An Order effecting the foregoing results will be entered by us.

ORDER

AND NOW, this 15th day of May, 1997, after hearings of March 18,1997, and April 1, 1997, on the Objections to confirmation of the Debtors’ Chapter 13 plans (“the Confirmation Objections”) filed by the Chester Housing Authority (“the CHA”); Motions of the CHA to obtain relief from the automatic stay (“the Motions”); and Objections of Debtors Day and Driggins to the proofs of claim filed by the CHA in their cases (“the Claims Objections”), it is hereby ORDERED AND DECREED as follows:

1. The Confirmation Objections are SUSTAINED in substantial part as reflected in the within Opinion.

2. Confirmations of the Chapter 13 Plans of each of the Debtors are DENIED.

3. The Claims Objections of Driggins and Day are SUSTAINED IN PART. The CHA’s claim against Driggins is allowed in the amount of $978.81 as a general unsecured claim and $167 as a priority claim, or a total of $1,145.81. The CHA’s claim against Day is allowed in the amount of $4,298.60 as a general unsecured claim and $1,049.00 as a priority claim, or a total of $5,347.60.

4. The Debtors shall resolve all outstanding impediments to Confirmation, including those identified in the foregoing Opinion, by filing and serving Amended Plans in all respects consistent with this Opinion and, in the case of Debtor Whitaker, also filing and serving an objection to the proof of claim of the CHA, on or before May 23,1997, or these cases will be dismissed.

5. A final hearing to consider confirmation of any Amended Plans filed in conformity with this Order, dismissal of these eases if this Order or other attendant circumstances justify same, a hearing on any Objection to CHA’s proof of claim against her filed by Whitaker, and hearings to further consider whether the Motions should be granted at that time, are all scheduled on

THURSDAY, JUNE 19, 1997, AT 9:30 а.m.

and shall be held in bankruptcy Courtroom No. 1, Second Floor, 900 Market Street, Philadelphia, PA 19107.
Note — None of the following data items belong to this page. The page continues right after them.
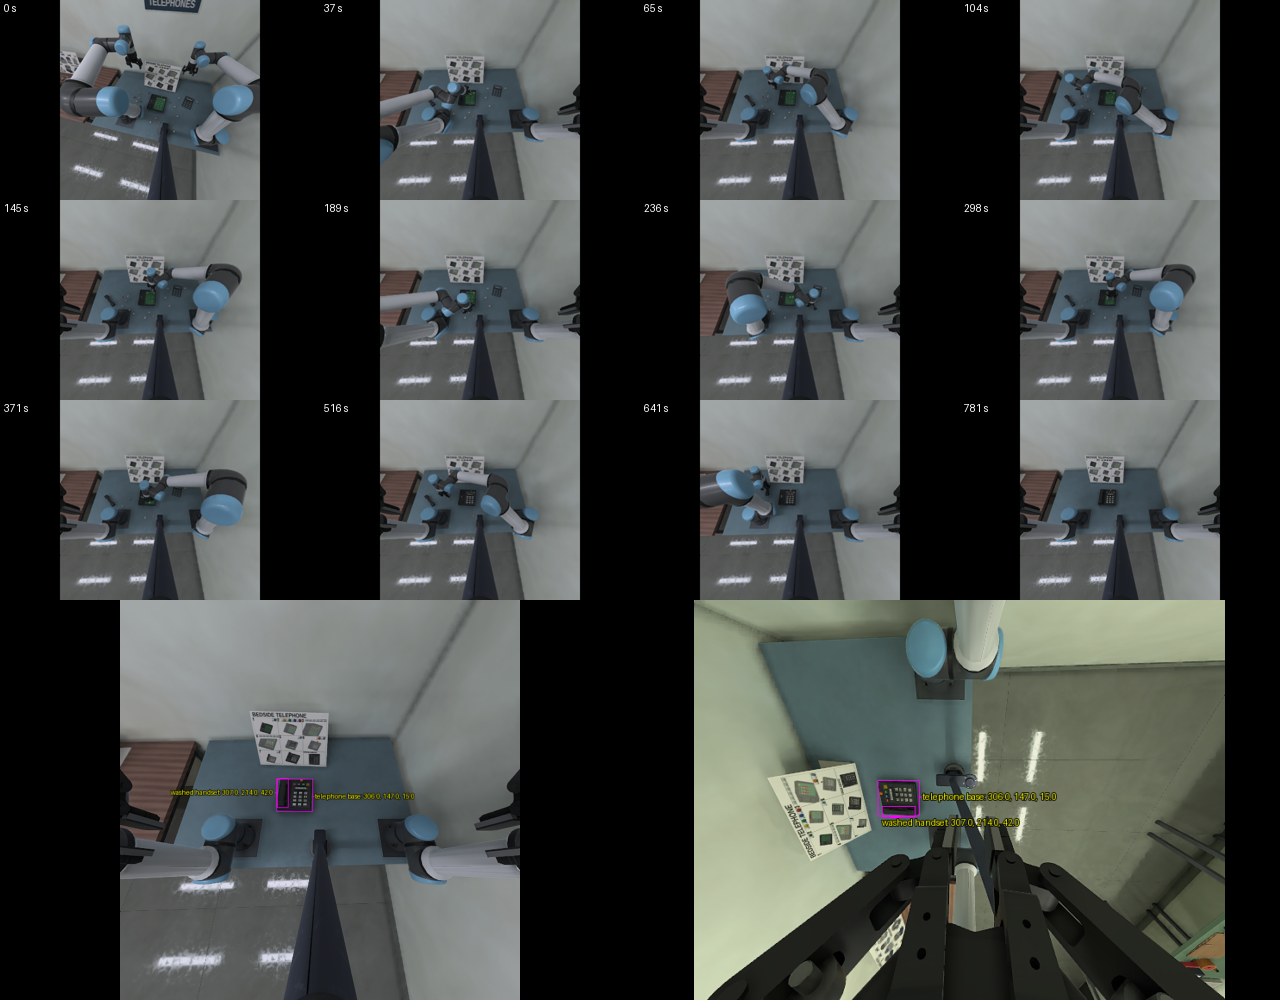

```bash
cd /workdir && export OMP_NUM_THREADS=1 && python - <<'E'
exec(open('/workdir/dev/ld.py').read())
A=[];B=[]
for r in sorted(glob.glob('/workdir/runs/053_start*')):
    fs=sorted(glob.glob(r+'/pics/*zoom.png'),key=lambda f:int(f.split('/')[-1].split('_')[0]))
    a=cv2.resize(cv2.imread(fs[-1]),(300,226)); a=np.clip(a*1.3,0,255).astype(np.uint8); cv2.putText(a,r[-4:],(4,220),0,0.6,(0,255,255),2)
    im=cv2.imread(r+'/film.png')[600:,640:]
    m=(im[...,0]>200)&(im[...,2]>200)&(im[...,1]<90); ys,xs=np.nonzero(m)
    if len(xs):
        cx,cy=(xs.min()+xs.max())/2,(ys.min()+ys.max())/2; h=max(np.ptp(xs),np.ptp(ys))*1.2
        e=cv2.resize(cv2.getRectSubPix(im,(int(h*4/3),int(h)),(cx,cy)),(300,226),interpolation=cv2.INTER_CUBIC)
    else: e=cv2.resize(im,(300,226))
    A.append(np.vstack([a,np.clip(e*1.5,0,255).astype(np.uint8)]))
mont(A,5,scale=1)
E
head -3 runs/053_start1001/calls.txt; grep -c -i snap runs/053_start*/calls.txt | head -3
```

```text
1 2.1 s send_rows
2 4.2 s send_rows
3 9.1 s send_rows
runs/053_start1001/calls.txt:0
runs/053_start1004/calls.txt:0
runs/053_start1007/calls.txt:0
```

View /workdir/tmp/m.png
б. No continuances of the aforementioned deadlines or hearings should be anticipated, and these cases will in all probability be dismissed on June 19, 1997, if Chapter 13 plans cannot be confirmed on that date. 
      
      . Another non-discriminatory basis for seeking relief from the automatic stay was articulated in In re Lutz, 82 B.R. 699 (Bankr.M.D.Pa.1988). It is not violative of § 525(a) for a governmental unit to take action against a chapter 7 debtor when a debtor has materially defaulted on its [sic] prepetition obligations under a lease. A landlord (in this instance HACP) is excused from further performance and may seek relief from the automatic stay to take action to evict the debtor, who has no reasonable expectation that the landlord will (or must) continue to maintain its relationship with the debtor. Election by the landlord to seek relief from [sic] stay to terminate the relationship when the debtor has defaulted is not discriminatory per se. 82 B.R. at 704.
     
      
      . This right to pay a rental which is often far below the market rate for the poorest tenants explains why the Debtors endeavor to hold onto their public housing tenancies despite the presence of severely defective conditions in such units. These tenants are unable to afford superi- or housing available on the open market.
     
      
      . This Code section requires a debtor to pay each allowed unsecured claimant the amount of the claim payable if the debtor’s estate were liquidated under Chapter 7. Since the Debtor could not receive a discharge of any of her debts, including the post-1994 Case-discharge rent owed to the PHA, in a Chapter 7 case, see 11 U.S.C. § 727(a)(8), payment by the Debtor of all of her post-1994 Case rent in her Chapter 13 plan is necessary to obtain a discharge of this obligation and retain her public housing unit.